Так вот, смиреннейшая просьба к новому Святейшему. Понятно, что Ваше главное дело – вера в Бога. Но и вера в человека – тоже Ваше дело. Вера в то, что страна наша может изменяться к лучшему. Вера в то, что силы появляются в процессе работы над собой. Вера в то, что еще не поздно очнуться и начать восстановление себя, своей самобытной свободы и своей разветвленной культуры. Что любые комплексы побеждаются надеждой и трудом. Включая комплекс изгоя, ощущающего себя загнанным в угол и желающего всем доказать, что он уже большой.
Поговорите с людьми, не только религиозными, о том, что без этой веры нам никуда. Вдохните в них воздух творчества.
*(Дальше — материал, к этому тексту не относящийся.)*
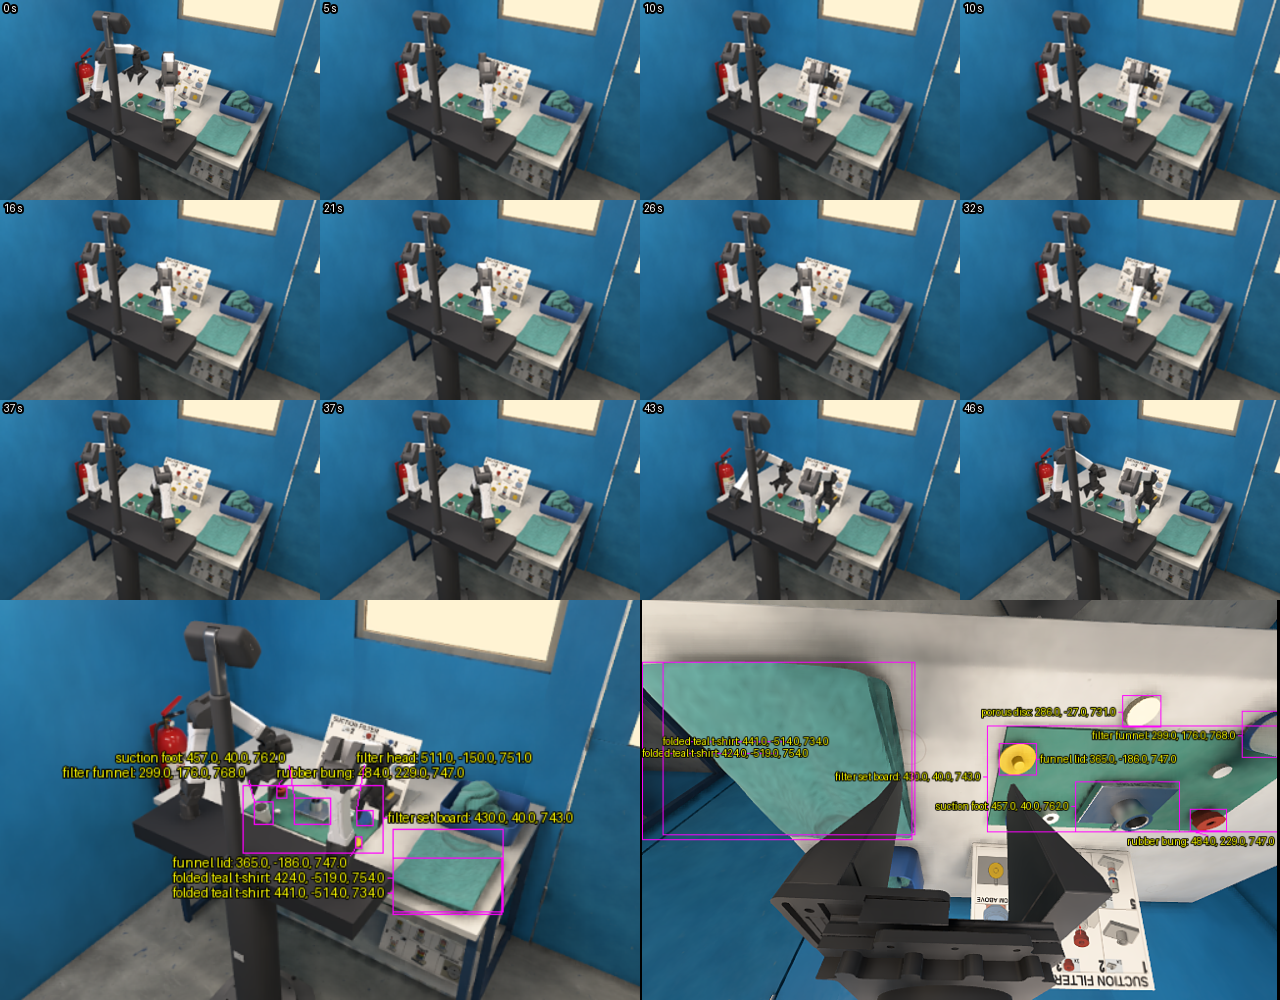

Подайте пример неиссякающего упования. И люди ответят. Они отзовутся. Просто никто с ними про трезвое счастье исторической работы давно уже не говорил.
А после этого мы сможем обратиться к Президенту и Премьеру с просьбой провести еще одну реформу русского языка. Издать совместный указ о запрете к общему употреблению двух неприличных слов. НИКОГДА и НАВСЕГДА. Чтобы навсегда лишить себя возможности ссылаться на силу исторической привычки и толковать про то, что в России ничего не будет никогда.